The capital of Ukraine will forget its transport problems in five years’ time. This is a promise that the Kyiv authorities gave at a recent roundtable on the development of the capital’s transport infrastructure organized by the Kyiv City Administration (KCA) and the Horshenin Institute as part of the project Strategies of Kyiv’s Development until 2025.
Addressing this meeting, KCA Chairman Oleksandr Popov pointed out that the uneven development of civil construction and the road network had created a transport problem which, as the polls show, most Kyivites consider one of the top priorities. According to Popov, the main factors that caused this situation are insufficient care about the development of public transport and a fragmentary approach to the problem of improving the city’s transport flows.
“We have decided to take an integrated approach to these matters,” the KCA head said. So, in his words, the city administration has already begun to work on establishing a new public transport system in Kyiv. A program is being carried out to upgrade the public transport fleet. Under this scheme, the number of buses and trolleybuses will increase by 70 and 50 percent, respectively, while the subway rolling stock will be upgraded by 50 percent within 1,5-2 years. As part of this project, the KCA is planning to sign an agreement with the Kriukiv Railway Car Making Plant on the complete reconstruction and replacement of equipment in 185 metro cars according to Japanese technology, which will cost the city five times less than acquiring a new rolling stock. Today, only 100 out of the 600 cars being used in the Kyiv metro are new.
Carrying out the Kyiv municipal transport updating project, the city authorities also intend to solve some more or less essential problems, so to speak, “on the move,” including the employment of Kyivites and the situation in the capital’s business. “I want to emphasize that Kyiv’s enterprises will also be working on updating the municipal transport fleet. We are negotiating with several Kyiv factories on manufacturing our city’s first tram. It is very important, for it is Kyivites that will be producing it, which will create new jobs and furnish people with wages and social security,” the KCA chair noted.

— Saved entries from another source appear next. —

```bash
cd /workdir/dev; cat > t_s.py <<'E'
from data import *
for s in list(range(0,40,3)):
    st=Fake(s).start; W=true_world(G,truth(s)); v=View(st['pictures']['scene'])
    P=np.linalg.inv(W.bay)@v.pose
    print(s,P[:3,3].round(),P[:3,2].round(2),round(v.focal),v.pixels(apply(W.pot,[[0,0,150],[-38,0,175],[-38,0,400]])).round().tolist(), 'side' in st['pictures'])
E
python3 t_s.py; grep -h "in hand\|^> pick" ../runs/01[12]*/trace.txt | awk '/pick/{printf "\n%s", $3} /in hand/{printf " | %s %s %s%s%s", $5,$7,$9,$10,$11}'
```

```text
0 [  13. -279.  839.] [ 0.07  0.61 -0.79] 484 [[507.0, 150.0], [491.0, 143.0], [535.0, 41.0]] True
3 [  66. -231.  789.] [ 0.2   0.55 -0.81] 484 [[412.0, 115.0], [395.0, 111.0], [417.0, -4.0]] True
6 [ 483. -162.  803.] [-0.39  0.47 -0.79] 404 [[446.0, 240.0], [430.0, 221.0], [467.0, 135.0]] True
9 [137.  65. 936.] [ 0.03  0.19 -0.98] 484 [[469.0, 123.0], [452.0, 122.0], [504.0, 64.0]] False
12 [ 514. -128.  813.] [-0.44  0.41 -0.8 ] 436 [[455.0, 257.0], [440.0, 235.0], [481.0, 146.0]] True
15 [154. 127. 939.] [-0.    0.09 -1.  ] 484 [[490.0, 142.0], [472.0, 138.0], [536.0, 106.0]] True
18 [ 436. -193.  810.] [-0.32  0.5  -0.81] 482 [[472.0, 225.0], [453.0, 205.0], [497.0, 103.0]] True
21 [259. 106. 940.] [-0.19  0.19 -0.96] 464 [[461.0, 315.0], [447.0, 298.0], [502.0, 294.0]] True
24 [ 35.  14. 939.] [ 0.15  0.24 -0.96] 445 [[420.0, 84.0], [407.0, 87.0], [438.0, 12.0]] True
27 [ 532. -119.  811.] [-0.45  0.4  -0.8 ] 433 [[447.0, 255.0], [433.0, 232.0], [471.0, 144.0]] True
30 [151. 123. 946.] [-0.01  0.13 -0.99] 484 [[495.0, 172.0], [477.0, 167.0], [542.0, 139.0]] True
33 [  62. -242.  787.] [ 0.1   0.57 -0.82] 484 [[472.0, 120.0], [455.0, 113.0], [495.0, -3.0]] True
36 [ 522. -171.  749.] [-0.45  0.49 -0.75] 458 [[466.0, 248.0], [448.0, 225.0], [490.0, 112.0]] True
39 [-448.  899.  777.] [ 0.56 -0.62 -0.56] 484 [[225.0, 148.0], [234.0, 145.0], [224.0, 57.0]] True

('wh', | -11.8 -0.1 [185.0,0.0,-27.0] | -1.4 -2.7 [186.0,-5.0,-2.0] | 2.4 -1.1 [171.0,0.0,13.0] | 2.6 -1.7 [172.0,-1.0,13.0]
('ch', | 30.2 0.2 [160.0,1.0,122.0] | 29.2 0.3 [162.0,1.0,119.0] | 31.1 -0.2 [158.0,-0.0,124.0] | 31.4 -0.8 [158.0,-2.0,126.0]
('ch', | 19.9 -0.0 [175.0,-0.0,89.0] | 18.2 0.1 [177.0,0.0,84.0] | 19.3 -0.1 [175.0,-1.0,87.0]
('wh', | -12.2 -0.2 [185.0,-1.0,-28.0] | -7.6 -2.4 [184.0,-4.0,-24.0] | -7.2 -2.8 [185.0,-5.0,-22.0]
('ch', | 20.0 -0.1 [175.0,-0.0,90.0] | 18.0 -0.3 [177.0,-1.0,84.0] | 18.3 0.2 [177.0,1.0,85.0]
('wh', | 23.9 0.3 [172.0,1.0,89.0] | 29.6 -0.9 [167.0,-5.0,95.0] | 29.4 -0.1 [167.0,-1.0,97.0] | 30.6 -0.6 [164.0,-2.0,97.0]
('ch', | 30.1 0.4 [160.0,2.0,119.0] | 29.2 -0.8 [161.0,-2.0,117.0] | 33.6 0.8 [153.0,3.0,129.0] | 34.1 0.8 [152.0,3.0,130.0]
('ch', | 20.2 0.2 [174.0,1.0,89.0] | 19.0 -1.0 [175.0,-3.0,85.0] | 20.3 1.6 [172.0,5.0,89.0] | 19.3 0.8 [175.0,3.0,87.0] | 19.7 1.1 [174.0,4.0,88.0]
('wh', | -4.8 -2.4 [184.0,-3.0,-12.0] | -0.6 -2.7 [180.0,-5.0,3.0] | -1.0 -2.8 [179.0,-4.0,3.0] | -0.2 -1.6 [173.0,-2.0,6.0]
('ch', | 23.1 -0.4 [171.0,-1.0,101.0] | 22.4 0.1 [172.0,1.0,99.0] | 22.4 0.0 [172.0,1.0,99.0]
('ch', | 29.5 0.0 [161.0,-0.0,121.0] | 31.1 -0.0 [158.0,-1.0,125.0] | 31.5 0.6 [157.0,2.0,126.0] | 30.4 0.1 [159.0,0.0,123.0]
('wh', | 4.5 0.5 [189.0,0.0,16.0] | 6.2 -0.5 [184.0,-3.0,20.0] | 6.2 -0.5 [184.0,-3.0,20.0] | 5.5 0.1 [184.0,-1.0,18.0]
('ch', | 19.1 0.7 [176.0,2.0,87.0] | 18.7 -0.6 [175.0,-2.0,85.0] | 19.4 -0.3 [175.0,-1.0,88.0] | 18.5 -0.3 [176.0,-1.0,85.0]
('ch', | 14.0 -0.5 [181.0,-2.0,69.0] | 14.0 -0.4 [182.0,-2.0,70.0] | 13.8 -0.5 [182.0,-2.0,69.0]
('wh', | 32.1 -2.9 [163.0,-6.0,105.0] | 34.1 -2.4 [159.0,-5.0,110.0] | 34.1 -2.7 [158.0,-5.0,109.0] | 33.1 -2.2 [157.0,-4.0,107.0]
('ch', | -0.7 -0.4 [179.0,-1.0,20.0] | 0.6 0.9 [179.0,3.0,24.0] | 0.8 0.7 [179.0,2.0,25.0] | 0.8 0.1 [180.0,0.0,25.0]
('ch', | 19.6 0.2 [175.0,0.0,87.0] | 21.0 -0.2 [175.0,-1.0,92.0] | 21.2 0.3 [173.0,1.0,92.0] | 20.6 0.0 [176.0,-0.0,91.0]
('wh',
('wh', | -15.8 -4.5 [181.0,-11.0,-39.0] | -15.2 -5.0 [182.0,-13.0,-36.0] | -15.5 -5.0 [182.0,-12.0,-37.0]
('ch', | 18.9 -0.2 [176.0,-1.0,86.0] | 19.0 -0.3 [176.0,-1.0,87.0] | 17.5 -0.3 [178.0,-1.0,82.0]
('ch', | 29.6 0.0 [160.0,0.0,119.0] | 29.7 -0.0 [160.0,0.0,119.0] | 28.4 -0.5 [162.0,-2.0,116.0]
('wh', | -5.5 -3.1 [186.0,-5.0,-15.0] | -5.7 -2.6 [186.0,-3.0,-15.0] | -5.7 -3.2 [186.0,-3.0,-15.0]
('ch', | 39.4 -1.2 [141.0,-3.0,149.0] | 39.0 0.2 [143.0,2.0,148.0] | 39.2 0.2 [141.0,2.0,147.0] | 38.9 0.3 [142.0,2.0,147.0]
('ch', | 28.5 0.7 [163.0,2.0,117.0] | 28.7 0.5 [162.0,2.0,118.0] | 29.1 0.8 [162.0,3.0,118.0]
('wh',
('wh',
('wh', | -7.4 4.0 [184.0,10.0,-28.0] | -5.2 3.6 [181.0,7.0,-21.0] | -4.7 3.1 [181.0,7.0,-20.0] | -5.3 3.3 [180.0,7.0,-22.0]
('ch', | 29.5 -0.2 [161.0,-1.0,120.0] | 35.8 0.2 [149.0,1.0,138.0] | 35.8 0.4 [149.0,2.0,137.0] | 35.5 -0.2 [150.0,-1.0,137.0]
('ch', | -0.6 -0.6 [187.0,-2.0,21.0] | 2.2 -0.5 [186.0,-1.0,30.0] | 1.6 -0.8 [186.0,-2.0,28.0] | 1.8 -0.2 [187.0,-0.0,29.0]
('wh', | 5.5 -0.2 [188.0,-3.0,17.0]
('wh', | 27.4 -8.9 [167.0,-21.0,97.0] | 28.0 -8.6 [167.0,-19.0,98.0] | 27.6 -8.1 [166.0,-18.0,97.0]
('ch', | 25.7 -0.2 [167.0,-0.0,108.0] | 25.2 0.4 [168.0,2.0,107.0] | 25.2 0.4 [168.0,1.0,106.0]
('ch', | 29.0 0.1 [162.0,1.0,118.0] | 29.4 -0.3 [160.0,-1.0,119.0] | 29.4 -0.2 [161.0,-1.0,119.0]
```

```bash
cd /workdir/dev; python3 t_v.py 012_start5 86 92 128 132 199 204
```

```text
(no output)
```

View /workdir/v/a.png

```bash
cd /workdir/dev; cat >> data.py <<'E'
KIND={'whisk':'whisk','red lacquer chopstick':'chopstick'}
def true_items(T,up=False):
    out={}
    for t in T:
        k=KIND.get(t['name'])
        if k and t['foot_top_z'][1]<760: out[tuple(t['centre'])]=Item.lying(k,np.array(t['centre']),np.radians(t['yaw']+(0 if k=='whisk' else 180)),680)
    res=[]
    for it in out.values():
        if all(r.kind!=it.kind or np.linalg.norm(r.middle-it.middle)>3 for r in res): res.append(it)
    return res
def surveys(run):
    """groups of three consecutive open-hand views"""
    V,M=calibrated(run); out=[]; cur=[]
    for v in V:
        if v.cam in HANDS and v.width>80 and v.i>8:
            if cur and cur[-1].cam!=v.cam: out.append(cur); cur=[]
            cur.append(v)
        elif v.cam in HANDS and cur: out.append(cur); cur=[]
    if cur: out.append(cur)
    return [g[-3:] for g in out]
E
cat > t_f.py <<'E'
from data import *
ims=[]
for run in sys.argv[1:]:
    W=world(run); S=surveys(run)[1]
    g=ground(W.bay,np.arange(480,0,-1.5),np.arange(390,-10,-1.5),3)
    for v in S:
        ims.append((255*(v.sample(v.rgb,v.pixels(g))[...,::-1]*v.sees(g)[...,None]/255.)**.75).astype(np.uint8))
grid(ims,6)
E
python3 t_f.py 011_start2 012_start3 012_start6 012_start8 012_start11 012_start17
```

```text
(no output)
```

To add further weight to their promise to settle transport problems within five years, the authorities are saying they are taking some real steps to achieve this goal. For instance, in less than a week’s time a suburban ring railroad will be launched, which has, incidentally, cost the city budget an estimated 180 million hryvnias. The KCA head assured the Kyivites that this “overground metro” would be launched as soon as October 4. The only drawback is it will work during rush hours only – in the morning between 6 a.m. and 9:30 a.m. or 10 a.m. and in the evening between 5 p.m. and 9 p.m.
The city subway will also undergo reconstruction before the end of this year. The central and municipal authorities have promised Kyivites a New Year gift – to unveil the metro station Exhibition Center on December 27. Popov also says one more metro station, Race Course, will have been opened by the end of the next year.
Besides, as the KCA chairman said, another metro line that links Troieshchyna and the Right Bank will be laid within five years. Although this project will be launched next year, Popov stresses that building the Podil-Voskresenka Bridge is the actual start.” I can say that building the bridge is in fact the construction of metro because the first tier of this bridge is a metro line,” the KCA chairman noted. He forecasts that Troieshchyna residents will be traveling by overground metro to the Dnipro’s other bank in three years’ time.
According to the Kyiv City Administration chairman, another important question is the computerized road traffic control system which will at first embrace the downtown and then extend to other parts of Kyiv. The KCA estimates that the implementation of this project in the city center alone will allow intensifying the traffic by an average 15-20 minutes.